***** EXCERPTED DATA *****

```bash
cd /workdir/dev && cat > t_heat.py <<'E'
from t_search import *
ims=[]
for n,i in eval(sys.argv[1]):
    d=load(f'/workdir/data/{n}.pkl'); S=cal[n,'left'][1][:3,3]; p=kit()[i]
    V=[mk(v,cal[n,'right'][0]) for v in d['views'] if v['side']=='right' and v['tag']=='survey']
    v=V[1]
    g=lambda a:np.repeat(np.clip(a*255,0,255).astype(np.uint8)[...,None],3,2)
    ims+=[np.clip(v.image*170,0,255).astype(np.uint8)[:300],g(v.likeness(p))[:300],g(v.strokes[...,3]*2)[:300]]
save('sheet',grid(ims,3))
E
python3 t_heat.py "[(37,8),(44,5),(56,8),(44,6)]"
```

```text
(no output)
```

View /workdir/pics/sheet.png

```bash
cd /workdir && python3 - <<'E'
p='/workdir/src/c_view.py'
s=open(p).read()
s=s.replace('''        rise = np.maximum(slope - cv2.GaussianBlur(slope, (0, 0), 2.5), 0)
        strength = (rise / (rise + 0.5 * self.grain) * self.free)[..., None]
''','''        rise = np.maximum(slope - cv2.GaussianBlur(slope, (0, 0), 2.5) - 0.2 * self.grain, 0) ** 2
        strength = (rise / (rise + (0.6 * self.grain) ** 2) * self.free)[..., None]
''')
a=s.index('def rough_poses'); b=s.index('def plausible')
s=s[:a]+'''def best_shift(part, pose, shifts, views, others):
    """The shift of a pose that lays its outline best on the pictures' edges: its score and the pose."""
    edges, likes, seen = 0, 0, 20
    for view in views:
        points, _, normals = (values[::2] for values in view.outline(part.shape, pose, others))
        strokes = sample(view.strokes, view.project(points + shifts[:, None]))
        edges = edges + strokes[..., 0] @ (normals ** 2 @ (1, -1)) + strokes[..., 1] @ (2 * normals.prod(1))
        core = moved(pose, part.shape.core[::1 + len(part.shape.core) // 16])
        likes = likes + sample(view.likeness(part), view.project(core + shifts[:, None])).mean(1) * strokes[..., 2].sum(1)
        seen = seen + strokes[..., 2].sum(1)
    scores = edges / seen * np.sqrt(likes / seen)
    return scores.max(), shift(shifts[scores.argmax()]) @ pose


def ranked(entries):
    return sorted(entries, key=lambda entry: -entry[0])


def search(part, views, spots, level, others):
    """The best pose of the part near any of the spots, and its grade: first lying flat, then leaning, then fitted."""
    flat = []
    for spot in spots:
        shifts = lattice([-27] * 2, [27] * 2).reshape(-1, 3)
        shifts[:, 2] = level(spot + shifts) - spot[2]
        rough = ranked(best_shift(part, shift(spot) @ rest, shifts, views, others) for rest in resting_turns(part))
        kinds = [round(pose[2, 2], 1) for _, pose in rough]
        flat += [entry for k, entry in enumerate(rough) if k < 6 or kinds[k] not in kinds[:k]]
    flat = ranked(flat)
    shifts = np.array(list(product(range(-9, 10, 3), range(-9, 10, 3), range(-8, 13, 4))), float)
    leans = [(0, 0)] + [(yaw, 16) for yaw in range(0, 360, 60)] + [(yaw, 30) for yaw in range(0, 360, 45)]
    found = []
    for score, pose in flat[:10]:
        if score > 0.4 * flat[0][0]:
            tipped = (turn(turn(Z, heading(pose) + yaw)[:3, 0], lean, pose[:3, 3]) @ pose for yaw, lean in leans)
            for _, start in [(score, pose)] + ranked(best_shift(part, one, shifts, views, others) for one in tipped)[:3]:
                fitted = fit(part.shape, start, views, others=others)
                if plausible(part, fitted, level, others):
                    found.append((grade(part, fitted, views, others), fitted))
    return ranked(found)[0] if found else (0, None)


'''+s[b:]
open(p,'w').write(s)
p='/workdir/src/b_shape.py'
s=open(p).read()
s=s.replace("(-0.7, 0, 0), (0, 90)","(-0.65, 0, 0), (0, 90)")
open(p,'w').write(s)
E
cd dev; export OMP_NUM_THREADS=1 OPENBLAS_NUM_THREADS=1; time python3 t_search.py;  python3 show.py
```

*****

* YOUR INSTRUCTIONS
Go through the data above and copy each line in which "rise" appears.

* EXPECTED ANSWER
s=s.replace('''        rise = np.maximum(slope - cv2.GaussianBlur(slope, (0, 0), 2.5), 0)
        strength = (rise / (rise + 0.5 * self.grain) * self.free)[..., None]
''','''        rise = np.maximum(slope - cv2.GaussianBlur(slope, (0, 0), 2.5) - 0.2 * self.grain, 0) ** 2
        strength = (rise / (rise + (0.6 * self.grain) ** 2) * self.free)[..., None]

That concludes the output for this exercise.